Secondo dailynewshungary.com, lo stop totale del servizio è iniziato alle 4:15 del mattino del 23 maggio 2026; Srbijavoz ha annunciato che il traffico sarebbe rimasto sospeso per un periodo non specificato. L'operatore non ha fornito spiegazioni dettagliate in merito alla misura.

La sospensione ha inoltre causato disagi ai trasporti internazionali e transfrontalieri. I media serbi citati dal Daily News Hungary hanno riferito che un treno in viaggio dalla città costiera montenegrina di Bar verso Belgrado è stato fermato a Požega e che i passeggeri sarebbero stati trasferiti su autobus per il resto del tragitto.

Il servizio di informazione ferroviaria ungherese Mávinform ha comunicato che anche i treni passeggeri sono stati sospesi tra Röszke e Subotica, poiché le ferrovie serbe hanno interrotto il traffico passeggeri a tempo indeterminato. Il servizio ferroviario ha continuato a funzionare regolarmente sul tratto ungherese tra Szeged e Röszke.

I rapporti disponibili si sono concentrati principalmente sui servizi passeggeri, ma una sospensione a livello nazionale delle operazioni ferroviarie solleverebbe interrogativi anche per quanto riguarda i flussi merci attraverso la Serbia, compresi i corridoi internazionali che collegano i Balcani con l'Europa centrale.

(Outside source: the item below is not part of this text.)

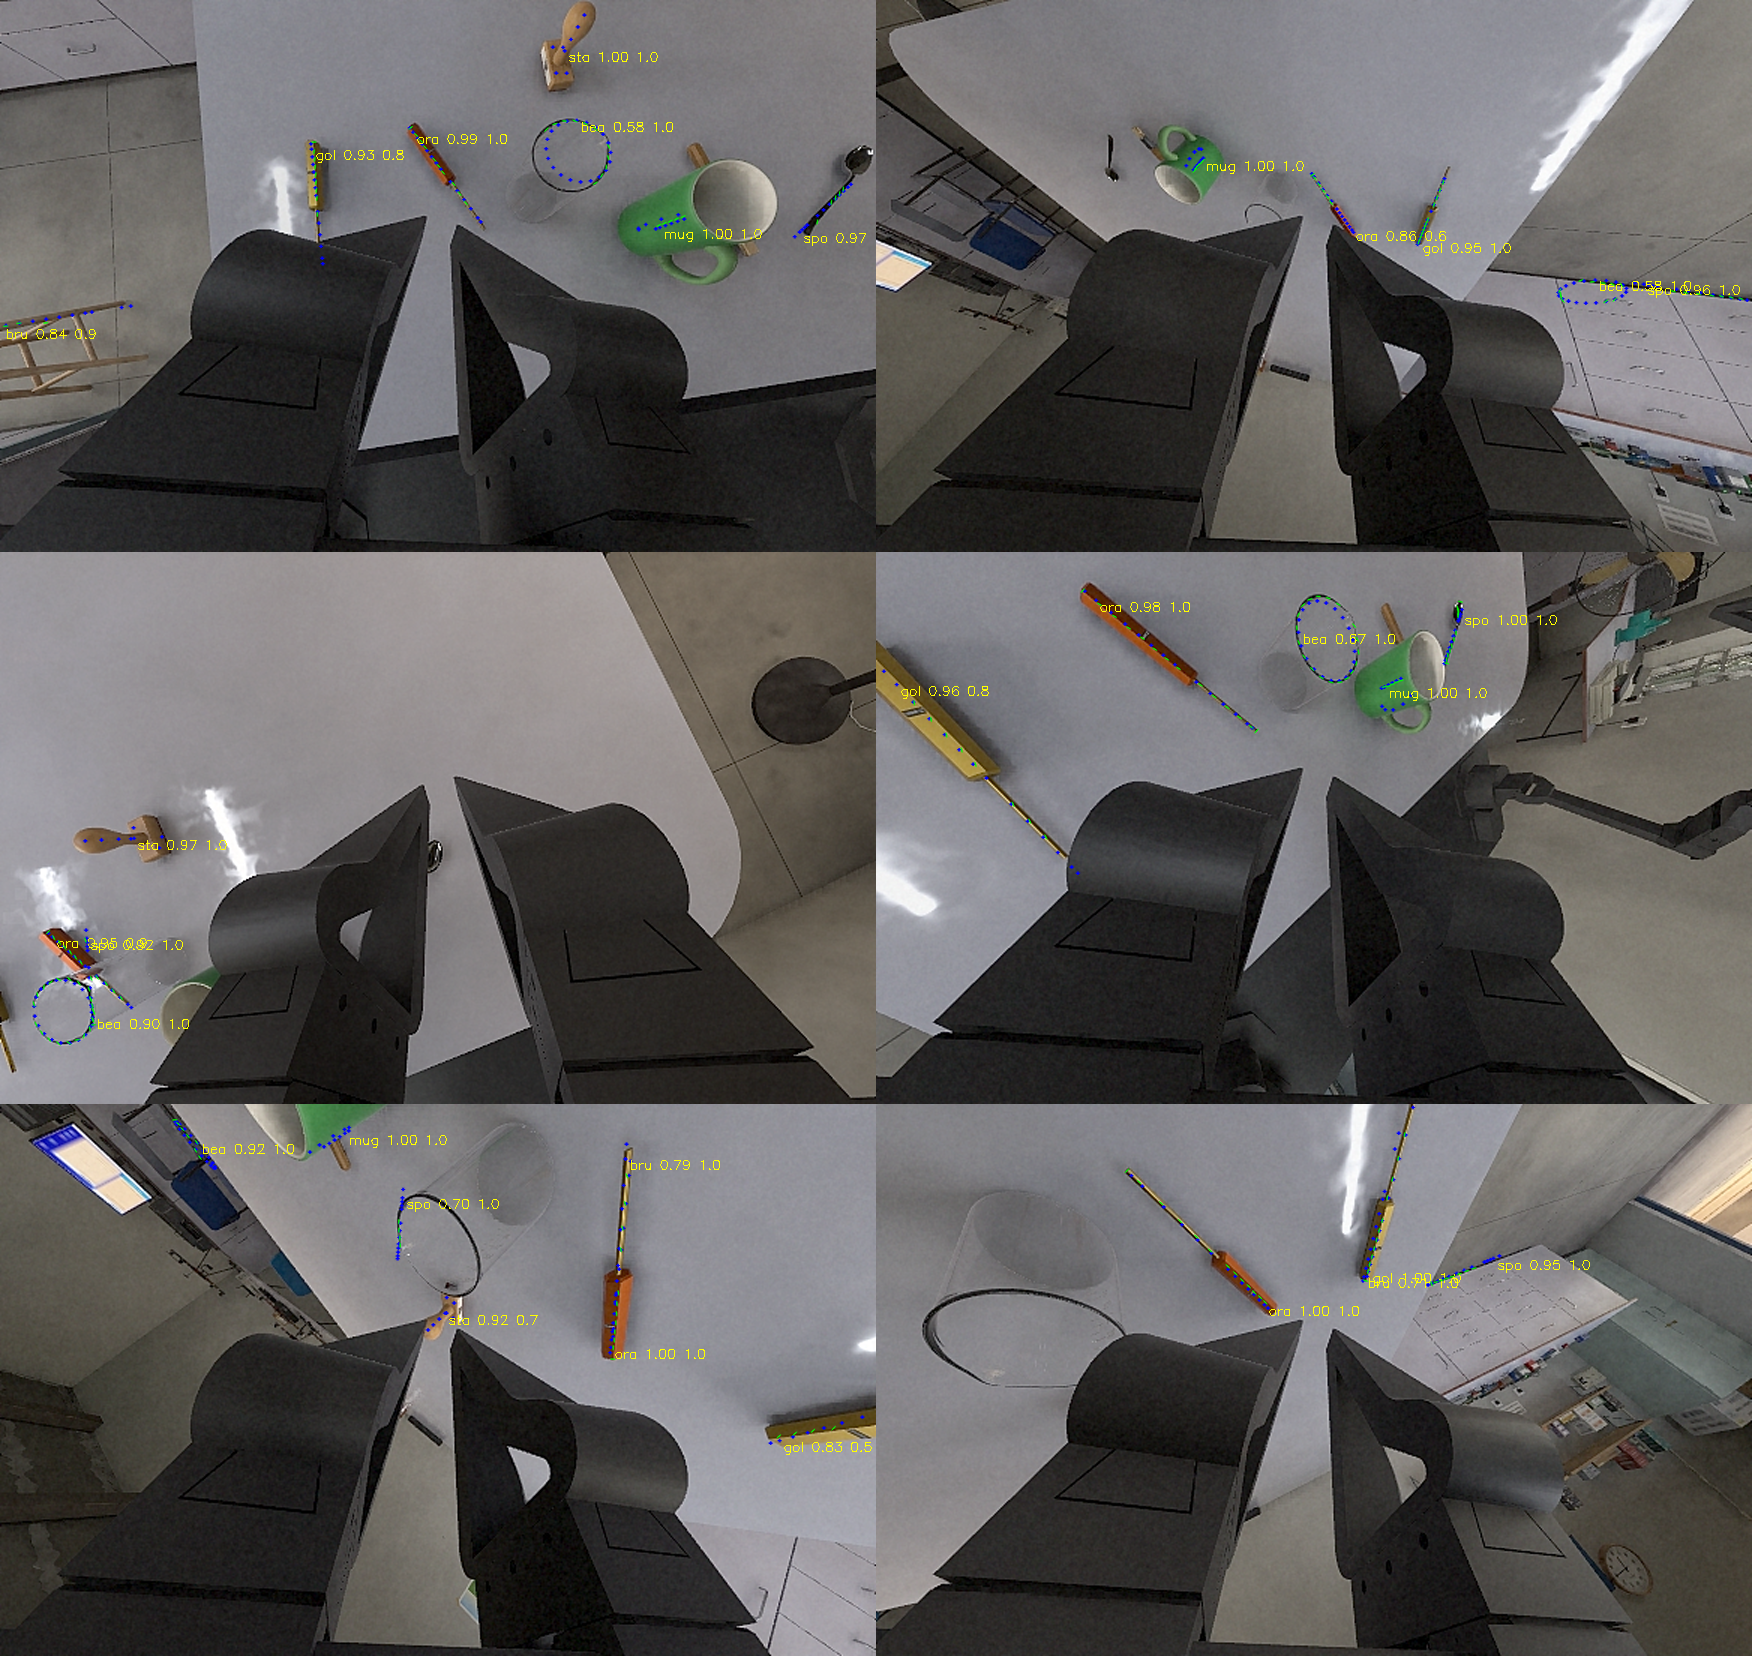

La chiusura è avvenuta poche ore prima di un'importante manifestazione antigovernativa nel centro di Belgrado. France24, citando l'AFP, ha riferito che decine di migliaia di manifestanti si sono radunati in piazza Slavija per rinnovare le richieste di elezioni anticipate. La protesta è stata guidata dal movimento studentesco, che è diventato la forza trainante delle manifestazioni anticorruzione in Serbia.

Il movimento di protesta è nato in seguito al crollo, avvenuto il 1° novembre 2024, di una pensilina recentemente ristrutturata alla stazione ferroviaria di Novi Sad, che ha causato la morte di 16 persone e lasciato un'altra persona paralizzata in modo permanente. Il disastro ha scatenato l'indignazione dell'opinione pubblica per i presunti casi di corruzione e negligenza nei progetti infrastrutturali statali.

Secondo France24, le richieste di un’indagine trasparente sulla tragedia di Novi Sad si sono nel frattempo trasformate in richieste più ampie di elezioni anticipate. Una delle manifestanti citate dall’AFP, Andjela, studentessa di architettura di 24 anni, ha affermato che l’obiettivo era dimostrare che il movimento non si era fermato. Il pensionato Zoran Savic ha dichiarato all’AFP che la Serbia deve diventare uno Stato democratico in cui lo Stato di diritto sia applicato in modo uguale a tutti.

Il Daily News Hungary ha sottolineato che, nell'ultimo anno e mezzo, i servizi ferroviari in Serbia sono stati sospesi più volte in vista delle manifestazioni dell'opposizione nella capitale. In alcuni casi precedenti, tra cui gli episodi verificatisi a marzo e ottobre 2025, le autorità hanno addotto come motivo delle chiusure la presenza di allarmi bomba.

Il presidente Aleksandar Vučić ha recentemente ipotizzato che le elezioni anticipate potrebbero tenersi tra settembre e novembre 2026, sebbene le elezioni parlamentari e presidenziali ordinarie siano ufficialmente previste per il 2027.

La situazione ha suscitato anche un ampio interesse a livello europeo. France24 ha riferito che venerdì il commissario per i diritti umani del Consiglio d’Europa ha segnalato un peggioramento della situazione dei diritti in Serbia, citando gli attacchi contro attivisti e giornalisti, la riduzione dello spazio civico e i presunti abusi da parte delle forze dell’ordine durante le manifestazioni.

Per gli utenti del trasporto ferroviario, l'impatto immediato è stato di natura pratica: servizi nazionali compromessi, viaggi internazionali interrotti e un collegamento passeggeri sospeso al confine con l'Ungheria. Dal punto di vista politico, la tempistica dello sciopero ha posto il sistema ferroviario serbo al centro di un più ampio scontro incentrato sulla responsabilità pubblica, la sicurezza delle infrastrutture e il futuro del governo del Paese.